Methane filters don't go up to 1.3 μm into the near-IR frequency range, but up to 1 μm due to quantum efficiency for the ISS of > 1% limiting it to that EM frequency floor. But Cassini also has VIMS, Visual and Infrared Mapping Spectrometer, that, while it has smaller spatial resolution than ISS, has better spectral coverage, so there's that.
From words to figures, the following is all from Cassini Imaging Science: Instrument Characteristics And Anticipated Scientific Investigations At Saturn, Carlyn C. Porco et al., Space Science Reviews 115:363–497, 2004 (PDF), please refer to the document for more detailed information:
Cassini ISS filter characteristics
Filter λcen,NAC λeff,NAC λcen,WAC λeff,WAC Science justification
------------------------------------------------------------------------------------------
UV1 258W 264 – – Aerosols
UV2 298W 306 – – Aerosols, broad-band color
UV3 338W 343 – – Aerosols, broad-band color, polarization
VIO – – 420SP 420 Broad-band color
BL2 440M 441 – – Medium-band color, polarization
BL1 451W 455 460W 463 Broad-band color
GRN 568W 569 567W 568 Broad-band color
MT1 619N 619 – – Methane band, vertical sounding
CB1 619N 619 – – Two-lobed continuum for MT1
CB1a 635 635 – –
CB1b 603 603 – –
RED 650W 649 648W 647 Broad-band color
HAL 656N 656 656N 656 H-alpha/lightning
MT2 727N 727 728N 728 Methane band, vertical sounding
CB2 750N 750 752N 752 Continuum for MT2
IR1 752W 750 742W 740 Broad-band color
IR2 862W 861 853W 852 Broad-band color; ring absorption band
MT3 889N 889 890N 890 Methane band, vertical sounding
CB3 938N 938 939N 939 Continuum for MT3; see thru Titan haze
IR3 930W 928 918W 917 Broad-band color
IR4 1002LP 1001 1001LP 1000 Broad-band color
IR5 – – 1028LP 1027 Broad-band color
CL1 611 651 635 634 Wide open, combine with wheel 2 filters
CL2 611 651 635 634 Wide open, combine with wheel 1 filters
P0 617 633 – – Visible polarization, 0°
P60 617 633 – – Visible polarization, 60°
P120 617 633 – – Visible polarization, 120°
IRP0 746 738 705 705 IR polarization; see through Titan haze
IRP90 – – 705 705 IR polarization; see through Titan haze
TABLE VIII: All wavelengths in nm.
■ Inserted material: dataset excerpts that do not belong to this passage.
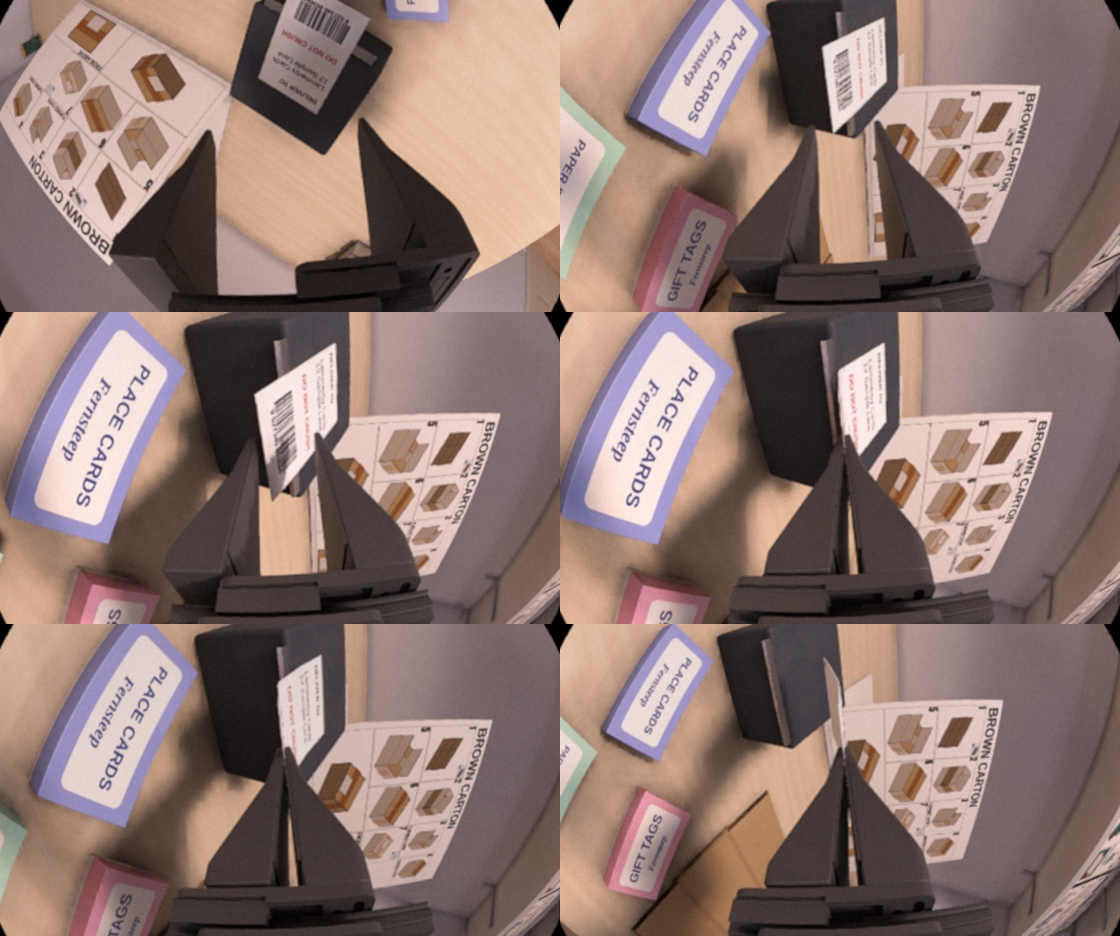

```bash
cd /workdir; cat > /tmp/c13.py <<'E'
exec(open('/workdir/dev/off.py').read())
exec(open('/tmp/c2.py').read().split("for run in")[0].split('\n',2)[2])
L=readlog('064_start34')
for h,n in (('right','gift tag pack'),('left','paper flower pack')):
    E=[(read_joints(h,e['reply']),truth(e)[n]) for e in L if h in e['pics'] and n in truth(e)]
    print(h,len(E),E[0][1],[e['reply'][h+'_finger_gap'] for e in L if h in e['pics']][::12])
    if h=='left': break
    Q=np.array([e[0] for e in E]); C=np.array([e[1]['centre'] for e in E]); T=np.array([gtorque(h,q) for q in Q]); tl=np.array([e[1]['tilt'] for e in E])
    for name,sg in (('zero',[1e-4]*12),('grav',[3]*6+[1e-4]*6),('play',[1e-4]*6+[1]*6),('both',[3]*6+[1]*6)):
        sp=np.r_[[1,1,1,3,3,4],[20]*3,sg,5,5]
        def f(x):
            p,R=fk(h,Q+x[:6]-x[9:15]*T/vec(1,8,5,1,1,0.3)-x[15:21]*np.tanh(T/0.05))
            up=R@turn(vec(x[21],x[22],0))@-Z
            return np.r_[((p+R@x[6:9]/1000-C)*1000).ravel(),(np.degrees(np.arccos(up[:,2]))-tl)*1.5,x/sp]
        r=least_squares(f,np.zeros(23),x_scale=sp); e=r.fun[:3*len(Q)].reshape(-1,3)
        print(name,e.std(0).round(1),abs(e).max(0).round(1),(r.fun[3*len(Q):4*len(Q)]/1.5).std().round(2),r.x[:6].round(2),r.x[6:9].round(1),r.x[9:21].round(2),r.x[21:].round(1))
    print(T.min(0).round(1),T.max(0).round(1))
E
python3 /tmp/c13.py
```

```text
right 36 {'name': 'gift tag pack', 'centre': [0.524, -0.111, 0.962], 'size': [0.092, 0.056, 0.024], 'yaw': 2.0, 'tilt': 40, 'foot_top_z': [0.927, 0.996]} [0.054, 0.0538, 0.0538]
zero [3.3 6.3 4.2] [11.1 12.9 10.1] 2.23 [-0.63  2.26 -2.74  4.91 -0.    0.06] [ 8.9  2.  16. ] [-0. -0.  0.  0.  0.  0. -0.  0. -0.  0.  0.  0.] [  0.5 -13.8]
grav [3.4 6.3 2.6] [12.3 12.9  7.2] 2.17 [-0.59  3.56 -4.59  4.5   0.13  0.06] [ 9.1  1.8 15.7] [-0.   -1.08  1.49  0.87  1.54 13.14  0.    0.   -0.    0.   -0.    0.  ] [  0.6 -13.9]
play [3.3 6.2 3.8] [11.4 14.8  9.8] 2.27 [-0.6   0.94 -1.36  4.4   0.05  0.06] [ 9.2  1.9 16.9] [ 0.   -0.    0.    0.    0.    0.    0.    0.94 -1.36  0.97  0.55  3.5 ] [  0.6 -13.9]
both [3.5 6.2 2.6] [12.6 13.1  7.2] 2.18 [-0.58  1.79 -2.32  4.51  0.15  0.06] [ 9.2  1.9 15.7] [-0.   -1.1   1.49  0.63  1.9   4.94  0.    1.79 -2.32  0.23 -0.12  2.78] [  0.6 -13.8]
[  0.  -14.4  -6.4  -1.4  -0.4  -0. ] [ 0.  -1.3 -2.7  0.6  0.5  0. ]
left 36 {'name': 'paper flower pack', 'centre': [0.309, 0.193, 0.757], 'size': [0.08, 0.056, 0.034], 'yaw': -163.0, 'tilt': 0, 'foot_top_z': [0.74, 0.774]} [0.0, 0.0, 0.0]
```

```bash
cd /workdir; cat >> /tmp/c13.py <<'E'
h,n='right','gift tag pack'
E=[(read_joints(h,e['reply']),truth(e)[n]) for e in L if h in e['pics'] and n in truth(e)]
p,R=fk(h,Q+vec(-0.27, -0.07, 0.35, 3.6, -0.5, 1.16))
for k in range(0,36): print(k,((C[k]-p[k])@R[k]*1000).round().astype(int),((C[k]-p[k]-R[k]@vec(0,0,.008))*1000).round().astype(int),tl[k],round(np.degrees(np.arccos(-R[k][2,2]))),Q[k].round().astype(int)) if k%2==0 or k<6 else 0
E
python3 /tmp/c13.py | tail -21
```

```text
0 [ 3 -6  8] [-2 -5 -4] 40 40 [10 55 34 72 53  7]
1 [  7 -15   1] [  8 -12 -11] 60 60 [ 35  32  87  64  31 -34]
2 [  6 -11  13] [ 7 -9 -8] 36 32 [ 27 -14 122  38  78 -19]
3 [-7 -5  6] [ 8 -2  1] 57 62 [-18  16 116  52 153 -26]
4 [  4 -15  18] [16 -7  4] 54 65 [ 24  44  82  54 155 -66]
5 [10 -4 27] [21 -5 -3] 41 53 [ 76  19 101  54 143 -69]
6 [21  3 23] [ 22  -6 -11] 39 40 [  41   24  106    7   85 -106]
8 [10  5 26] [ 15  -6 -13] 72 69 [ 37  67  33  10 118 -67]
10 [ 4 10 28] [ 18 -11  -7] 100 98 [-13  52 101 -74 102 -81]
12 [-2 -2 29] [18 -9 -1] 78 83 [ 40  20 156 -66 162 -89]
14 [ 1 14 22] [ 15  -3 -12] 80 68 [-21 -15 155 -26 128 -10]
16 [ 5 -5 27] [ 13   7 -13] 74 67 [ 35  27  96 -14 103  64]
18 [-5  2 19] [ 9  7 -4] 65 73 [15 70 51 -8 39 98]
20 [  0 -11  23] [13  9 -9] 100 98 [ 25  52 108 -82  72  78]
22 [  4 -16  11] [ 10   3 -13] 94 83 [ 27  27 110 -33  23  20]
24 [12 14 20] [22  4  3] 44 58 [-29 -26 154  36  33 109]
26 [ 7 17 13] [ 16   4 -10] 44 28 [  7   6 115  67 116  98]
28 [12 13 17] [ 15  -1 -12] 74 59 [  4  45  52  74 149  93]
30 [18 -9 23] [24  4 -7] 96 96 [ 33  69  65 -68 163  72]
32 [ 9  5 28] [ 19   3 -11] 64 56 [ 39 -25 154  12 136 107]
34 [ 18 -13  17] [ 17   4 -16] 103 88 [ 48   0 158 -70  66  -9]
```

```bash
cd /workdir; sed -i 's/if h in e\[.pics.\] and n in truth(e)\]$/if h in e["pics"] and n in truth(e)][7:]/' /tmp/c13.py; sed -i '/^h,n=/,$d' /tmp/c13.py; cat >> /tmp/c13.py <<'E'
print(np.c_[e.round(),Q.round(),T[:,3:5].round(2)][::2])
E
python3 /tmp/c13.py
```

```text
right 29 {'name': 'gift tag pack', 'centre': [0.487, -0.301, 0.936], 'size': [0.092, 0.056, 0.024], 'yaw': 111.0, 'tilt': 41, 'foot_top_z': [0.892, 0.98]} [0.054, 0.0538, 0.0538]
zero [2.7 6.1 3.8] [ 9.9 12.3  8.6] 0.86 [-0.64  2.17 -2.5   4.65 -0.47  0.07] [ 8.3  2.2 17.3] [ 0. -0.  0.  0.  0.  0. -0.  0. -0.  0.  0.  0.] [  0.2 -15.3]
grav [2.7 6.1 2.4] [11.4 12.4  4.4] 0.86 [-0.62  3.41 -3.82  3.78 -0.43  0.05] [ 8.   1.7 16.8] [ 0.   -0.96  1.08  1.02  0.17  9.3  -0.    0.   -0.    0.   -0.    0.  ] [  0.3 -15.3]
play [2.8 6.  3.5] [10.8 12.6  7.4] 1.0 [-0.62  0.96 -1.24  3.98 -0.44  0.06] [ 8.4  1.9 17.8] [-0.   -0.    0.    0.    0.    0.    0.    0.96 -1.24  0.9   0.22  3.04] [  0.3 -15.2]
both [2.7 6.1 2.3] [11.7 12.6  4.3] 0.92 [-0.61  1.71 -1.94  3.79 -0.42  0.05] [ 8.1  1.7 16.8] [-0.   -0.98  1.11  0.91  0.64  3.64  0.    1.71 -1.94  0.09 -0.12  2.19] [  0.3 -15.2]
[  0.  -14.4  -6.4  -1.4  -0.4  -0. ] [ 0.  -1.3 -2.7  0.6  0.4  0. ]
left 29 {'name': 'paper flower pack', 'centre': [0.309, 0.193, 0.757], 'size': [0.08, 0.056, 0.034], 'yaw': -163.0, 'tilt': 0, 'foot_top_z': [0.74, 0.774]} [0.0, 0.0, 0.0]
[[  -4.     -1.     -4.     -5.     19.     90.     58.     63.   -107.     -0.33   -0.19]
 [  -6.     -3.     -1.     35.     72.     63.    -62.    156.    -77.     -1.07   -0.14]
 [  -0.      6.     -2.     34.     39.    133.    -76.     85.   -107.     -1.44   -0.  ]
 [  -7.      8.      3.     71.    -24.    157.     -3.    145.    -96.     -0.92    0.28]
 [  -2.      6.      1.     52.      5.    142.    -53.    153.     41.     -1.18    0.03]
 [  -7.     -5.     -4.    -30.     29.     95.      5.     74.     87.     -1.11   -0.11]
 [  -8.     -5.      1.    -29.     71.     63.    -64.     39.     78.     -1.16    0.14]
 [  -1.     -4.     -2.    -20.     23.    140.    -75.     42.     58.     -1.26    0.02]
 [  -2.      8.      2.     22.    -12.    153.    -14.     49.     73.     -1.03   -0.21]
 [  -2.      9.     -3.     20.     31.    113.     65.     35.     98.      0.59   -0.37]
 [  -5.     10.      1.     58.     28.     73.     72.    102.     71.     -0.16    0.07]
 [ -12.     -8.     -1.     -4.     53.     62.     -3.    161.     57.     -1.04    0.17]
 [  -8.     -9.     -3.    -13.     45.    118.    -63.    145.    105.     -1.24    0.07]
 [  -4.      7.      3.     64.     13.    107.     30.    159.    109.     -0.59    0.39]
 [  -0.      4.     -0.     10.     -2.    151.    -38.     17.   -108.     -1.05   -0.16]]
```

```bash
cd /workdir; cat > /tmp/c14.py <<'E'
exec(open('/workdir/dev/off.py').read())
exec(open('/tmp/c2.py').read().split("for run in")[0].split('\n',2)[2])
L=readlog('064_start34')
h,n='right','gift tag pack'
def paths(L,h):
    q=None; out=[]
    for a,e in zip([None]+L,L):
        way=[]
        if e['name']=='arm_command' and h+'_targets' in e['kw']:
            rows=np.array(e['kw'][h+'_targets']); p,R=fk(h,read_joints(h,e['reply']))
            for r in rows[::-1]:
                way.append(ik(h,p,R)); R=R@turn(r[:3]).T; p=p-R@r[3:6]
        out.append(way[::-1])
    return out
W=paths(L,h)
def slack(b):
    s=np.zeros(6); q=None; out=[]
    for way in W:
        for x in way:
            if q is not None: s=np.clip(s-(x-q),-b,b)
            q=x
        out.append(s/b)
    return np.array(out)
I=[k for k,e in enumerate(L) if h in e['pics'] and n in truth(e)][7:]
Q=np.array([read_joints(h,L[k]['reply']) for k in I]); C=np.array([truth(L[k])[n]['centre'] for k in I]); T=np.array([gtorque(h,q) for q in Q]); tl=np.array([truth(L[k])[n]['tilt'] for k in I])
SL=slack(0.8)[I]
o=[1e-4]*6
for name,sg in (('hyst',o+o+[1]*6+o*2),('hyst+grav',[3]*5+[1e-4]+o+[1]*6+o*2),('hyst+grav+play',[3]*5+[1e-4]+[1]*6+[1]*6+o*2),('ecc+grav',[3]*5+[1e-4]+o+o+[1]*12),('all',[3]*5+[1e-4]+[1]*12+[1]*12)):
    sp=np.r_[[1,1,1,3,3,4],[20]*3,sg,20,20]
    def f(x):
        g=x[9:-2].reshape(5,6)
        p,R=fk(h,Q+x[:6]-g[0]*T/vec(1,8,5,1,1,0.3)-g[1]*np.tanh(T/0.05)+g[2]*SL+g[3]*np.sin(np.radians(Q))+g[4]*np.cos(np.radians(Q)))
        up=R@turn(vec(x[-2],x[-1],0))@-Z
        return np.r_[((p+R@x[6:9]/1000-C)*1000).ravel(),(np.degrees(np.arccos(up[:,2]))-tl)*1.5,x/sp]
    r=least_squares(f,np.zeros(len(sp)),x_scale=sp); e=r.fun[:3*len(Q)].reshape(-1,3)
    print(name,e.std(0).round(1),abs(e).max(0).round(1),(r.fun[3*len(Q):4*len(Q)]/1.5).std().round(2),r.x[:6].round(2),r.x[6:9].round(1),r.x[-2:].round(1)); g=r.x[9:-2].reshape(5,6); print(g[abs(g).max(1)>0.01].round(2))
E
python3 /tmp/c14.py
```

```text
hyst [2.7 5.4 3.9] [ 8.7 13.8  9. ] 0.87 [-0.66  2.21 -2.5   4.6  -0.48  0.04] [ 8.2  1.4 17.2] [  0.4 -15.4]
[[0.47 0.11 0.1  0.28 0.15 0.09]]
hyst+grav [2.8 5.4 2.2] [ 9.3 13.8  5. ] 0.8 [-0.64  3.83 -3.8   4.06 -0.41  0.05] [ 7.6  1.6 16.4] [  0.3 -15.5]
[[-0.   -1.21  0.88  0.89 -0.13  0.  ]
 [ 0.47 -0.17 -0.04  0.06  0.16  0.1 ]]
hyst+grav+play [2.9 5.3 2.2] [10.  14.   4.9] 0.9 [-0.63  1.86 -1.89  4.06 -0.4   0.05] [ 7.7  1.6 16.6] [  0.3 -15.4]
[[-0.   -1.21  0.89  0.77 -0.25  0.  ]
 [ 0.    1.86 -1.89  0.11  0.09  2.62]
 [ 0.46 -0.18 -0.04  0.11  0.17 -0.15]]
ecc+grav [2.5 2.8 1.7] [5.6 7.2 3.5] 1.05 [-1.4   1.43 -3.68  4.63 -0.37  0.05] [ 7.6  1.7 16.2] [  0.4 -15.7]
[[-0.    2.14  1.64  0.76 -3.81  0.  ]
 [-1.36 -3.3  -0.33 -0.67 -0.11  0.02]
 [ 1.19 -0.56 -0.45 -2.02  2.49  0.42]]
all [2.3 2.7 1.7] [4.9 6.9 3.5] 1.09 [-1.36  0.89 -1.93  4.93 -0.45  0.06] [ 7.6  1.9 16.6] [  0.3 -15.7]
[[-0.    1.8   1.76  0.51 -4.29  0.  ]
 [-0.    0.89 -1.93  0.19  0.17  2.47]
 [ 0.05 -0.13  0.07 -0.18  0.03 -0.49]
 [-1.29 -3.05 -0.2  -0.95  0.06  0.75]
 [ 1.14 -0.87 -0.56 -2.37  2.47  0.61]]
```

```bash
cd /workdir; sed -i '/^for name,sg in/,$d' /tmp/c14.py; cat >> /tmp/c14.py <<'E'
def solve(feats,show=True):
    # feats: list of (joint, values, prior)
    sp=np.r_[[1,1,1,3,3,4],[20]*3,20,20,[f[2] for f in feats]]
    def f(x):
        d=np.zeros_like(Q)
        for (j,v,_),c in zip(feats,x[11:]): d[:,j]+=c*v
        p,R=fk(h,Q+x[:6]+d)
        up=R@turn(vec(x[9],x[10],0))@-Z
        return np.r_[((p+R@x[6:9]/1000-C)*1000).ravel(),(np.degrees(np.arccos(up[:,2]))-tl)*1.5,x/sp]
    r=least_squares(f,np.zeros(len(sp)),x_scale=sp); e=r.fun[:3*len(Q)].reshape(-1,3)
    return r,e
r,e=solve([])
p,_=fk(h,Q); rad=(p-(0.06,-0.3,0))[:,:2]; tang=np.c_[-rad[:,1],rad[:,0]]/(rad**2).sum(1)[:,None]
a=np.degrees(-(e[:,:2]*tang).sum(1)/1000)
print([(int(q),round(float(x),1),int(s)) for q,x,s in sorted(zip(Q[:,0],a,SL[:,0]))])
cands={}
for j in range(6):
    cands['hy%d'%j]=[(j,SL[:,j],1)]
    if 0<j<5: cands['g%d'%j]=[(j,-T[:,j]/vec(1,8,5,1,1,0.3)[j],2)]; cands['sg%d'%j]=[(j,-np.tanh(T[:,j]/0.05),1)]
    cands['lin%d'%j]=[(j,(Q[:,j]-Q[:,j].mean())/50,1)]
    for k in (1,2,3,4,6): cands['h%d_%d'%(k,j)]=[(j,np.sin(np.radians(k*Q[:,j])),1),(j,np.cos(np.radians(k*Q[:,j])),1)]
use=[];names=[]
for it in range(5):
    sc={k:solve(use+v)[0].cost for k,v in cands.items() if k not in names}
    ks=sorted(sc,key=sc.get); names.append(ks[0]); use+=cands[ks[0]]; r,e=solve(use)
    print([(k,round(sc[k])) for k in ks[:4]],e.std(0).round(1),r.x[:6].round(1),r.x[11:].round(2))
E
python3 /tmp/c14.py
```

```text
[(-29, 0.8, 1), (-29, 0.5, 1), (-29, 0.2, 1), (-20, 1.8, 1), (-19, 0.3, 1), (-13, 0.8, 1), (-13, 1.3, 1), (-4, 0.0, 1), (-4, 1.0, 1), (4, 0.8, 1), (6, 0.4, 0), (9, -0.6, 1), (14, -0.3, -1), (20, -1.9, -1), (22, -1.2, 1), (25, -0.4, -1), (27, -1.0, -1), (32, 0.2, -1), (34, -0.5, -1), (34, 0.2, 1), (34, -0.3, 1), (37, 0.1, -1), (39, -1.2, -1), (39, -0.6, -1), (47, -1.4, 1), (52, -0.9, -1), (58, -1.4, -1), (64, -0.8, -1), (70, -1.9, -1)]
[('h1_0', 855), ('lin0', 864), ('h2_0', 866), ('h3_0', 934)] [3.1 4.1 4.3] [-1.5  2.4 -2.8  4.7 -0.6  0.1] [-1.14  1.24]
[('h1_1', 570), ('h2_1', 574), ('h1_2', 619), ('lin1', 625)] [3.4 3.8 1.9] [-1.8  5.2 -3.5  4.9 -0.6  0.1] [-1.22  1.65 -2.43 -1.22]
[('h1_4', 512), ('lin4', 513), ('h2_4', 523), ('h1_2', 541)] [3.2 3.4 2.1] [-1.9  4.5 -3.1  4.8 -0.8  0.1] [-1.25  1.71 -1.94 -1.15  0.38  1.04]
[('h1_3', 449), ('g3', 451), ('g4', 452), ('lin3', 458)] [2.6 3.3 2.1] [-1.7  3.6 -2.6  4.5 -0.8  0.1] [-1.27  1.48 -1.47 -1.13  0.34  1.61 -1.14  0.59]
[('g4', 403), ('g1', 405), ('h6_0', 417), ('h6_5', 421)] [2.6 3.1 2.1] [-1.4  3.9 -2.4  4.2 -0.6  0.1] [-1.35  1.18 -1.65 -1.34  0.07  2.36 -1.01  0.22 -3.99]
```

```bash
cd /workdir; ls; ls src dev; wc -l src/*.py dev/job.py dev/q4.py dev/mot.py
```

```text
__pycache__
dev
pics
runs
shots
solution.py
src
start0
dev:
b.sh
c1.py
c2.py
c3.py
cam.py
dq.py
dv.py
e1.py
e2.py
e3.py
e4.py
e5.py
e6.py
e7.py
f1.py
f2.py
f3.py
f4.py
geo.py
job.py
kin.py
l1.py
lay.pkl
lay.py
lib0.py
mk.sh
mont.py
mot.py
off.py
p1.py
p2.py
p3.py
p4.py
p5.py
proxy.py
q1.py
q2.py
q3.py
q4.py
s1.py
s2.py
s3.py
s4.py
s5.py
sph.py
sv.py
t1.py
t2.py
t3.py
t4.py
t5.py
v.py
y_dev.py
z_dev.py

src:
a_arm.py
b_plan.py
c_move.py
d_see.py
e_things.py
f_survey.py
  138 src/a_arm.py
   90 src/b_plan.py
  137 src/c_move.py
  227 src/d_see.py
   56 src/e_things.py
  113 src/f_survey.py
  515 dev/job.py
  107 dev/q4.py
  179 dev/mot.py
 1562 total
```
Central wavelengths (‘cen’) are computed
using the full system transmission function. These numbers are taken
to be the numerical name assigned to the filter. Effective wavelengths
(‘eff’) are computed using the full system transmission function
convolved with a solar spectrum. Bandpass types: SP: short wavelength
cutoff; W: wide; N: narrow; LP: long wavelength cutoff.
Cassini ISS WAC & NAC Broad-band and Medium-band Filters
Figure 20: System transmission functions for NAC and WAC broad- and
medium-band filters. Filters for the NAC are as follows: UV1, UV2, UV3
(purple: solid, dotted, and dashed); BL1, BL2 (blue: solid and
dashed); GRN (green); RED, (red); IR1, IR2, IR3, and IR4 (orange:
solid, dot-dash, dashed, and dotted). For the WAC: VIO (purple), BL1
(blue), GRN (green), RED (red), IR1, IR2, IR3, IR4 and IR5 (orange:
solid, dashed, dotted, and the latter two not shown). The CL1/CL2
filter combination is given by the solid black line in both plots.
Cassini ISS WAC & NAC Narrow-band Filters
Figure 21: System transmission functions for the NAC and WAC narrow-band filters. NAC filters are as follows: MT1, MT2, MT3
(purple: solid, dotted, and dashed); CB1, CB2, CB3 (green: solid,
dotted, and dashed); and HAL (red). WAC filters are HAL (red), MT2,
MT3 (purple: solid and dashed); CB2 and CB3 (green: solid and dashed).
The geometric albedo of Titan is also given (solid black) to
illustrate the placement of the methane band and continuum filters
relative to the methane features in the spectrum of Titan.
Cassini ISS WAC & NAC Polarizing Filters
Figure 22: System transmission functions for the NAC visible and infrared, and the WAC infrared, polarizers.
Some additional explanations can also be found in Cassini Imaging of Jupiter's Atmosphere, Satellites and Rings - Supplemental Online Material, C. Porco et al. (PDF).